Abstract—There are many applications for the detection of anomalies; in this paper we propose a new method for the detection of abnormalities in crowded scenes. In our method, we present a hand technique for temporal tracking of different people during movement in a video sequence, using the technique of Gaussian mixture model (GMM). This method is based on the blob detector analyzing foreground functioning of cells based on which is created a statistical modelling of the individual item. The Gaussian mixture model (GMM) is used as a position vector to extract different motion characteristics. In addition to detecting the abnormal behavior of the crowd we propose a new simple method. We use the differential method of Lucas and Kanade to estimate abnormal events observed in a surveillance video.
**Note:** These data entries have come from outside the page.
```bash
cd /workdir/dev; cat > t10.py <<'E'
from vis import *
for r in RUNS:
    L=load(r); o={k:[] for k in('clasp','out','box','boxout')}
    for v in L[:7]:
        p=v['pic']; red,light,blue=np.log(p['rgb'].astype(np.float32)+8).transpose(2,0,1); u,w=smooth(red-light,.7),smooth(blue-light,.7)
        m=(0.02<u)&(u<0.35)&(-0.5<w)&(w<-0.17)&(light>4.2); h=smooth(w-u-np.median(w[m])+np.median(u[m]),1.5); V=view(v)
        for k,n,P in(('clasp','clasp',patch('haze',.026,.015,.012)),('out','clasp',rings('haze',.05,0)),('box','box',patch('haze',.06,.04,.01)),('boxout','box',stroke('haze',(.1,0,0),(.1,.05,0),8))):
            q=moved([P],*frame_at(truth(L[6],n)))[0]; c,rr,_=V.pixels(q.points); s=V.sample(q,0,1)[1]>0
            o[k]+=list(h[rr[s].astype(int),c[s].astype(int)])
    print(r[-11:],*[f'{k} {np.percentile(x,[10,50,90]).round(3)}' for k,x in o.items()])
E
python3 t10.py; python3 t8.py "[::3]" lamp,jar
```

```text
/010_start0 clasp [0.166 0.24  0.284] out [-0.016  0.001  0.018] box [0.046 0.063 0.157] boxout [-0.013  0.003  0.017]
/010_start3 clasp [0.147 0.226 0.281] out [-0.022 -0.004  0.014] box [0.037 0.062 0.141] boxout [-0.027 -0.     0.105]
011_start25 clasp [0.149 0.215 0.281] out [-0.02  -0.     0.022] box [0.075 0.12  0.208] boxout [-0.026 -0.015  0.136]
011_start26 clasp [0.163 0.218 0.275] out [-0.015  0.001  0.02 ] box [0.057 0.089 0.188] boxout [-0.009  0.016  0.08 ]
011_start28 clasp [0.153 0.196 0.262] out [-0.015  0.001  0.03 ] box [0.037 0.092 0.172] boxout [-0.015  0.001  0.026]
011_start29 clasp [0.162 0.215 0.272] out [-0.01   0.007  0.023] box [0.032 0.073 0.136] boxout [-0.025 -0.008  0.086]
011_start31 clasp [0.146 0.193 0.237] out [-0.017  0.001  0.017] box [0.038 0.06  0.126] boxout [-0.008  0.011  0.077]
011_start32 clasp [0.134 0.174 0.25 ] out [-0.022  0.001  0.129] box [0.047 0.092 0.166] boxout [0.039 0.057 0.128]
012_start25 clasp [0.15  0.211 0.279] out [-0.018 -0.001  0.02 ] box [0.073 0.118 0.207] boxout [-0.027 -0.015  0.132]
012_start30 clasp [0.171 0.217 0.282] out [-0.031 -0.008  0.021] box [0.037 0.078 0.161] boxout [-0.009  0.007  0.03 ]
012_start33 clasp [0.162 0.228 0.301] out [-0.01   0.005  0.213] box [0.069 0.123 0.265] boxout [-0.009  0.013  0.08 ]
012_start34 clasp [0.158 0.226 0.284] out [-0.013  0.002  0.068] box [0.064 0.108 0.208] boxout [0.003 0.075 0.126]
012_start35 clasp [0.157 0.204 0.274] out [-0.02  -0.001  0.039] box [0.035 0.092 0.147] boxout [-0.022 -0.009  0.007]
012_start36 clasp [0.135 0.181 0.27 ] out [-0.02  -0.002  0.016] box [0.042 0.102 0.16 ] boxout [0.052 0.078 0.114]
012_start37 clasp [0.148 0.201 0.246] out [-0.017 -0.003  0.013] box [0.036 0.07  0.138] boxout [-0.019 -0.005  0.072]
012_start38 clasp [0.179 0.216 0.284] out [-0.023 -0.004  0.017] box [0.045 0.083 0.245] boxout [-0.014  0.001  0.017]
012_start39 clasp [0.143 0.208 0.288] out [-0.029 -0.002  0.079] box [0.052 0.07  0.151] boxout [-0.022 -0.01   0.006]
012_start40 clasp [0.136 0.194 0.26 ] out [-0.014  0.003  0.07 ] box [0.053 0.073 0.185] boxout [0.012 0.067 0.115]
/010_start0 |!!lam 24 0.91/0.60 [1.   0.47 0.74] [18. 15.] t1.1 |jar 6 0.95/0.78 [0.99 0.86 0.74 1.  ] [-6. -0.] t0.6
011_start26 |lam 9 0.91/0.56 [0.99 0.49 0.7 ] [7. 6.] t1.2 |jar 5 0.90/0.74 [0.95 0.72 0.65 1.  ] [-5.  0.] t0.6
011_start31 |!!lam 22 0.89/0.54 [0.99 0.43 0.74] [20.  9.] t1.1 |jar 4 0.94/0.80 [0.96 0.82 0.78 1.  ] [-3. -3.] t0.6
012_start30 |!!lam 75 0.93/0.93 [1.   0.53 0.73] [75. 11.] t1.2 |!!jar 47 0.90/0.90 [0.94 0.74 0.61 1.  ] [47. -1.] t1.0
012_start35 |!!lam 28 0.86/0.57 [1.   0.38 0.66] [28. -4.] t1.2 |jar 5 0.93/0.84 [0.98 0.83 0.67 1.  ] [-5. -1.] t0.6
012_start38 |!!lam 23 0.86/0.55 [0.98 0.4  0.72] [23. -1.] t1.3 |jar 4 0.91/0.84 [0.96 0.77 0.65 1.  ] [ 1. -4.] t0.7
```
It presents an algorithm to accelerate the process of abnormal motion detection based on a local adjustment of the velocity field by calculating the light intensity between two images to detect the abnormal movement.
Index Terms—Anomaly detection, crowd analysis, Gaussian mixture model, pyramids of Lucas and Kanade, video surveillance.
G. Mariem is with Higher Institute of Computer Science and Multimedia of Gabes (ISIMG), Gabes, Tunisia (e-mail: mariem21gnouma@gmail.com.
E. Ridha and Z. Mourad are with Research Groups on Intelligent Machines (REGIM), University of Sfax National Engineering School of Sfax (ENIS), Tunisia (e-mail: ridha_ejbali@ieee.org, mourad.zaied@ieee.org).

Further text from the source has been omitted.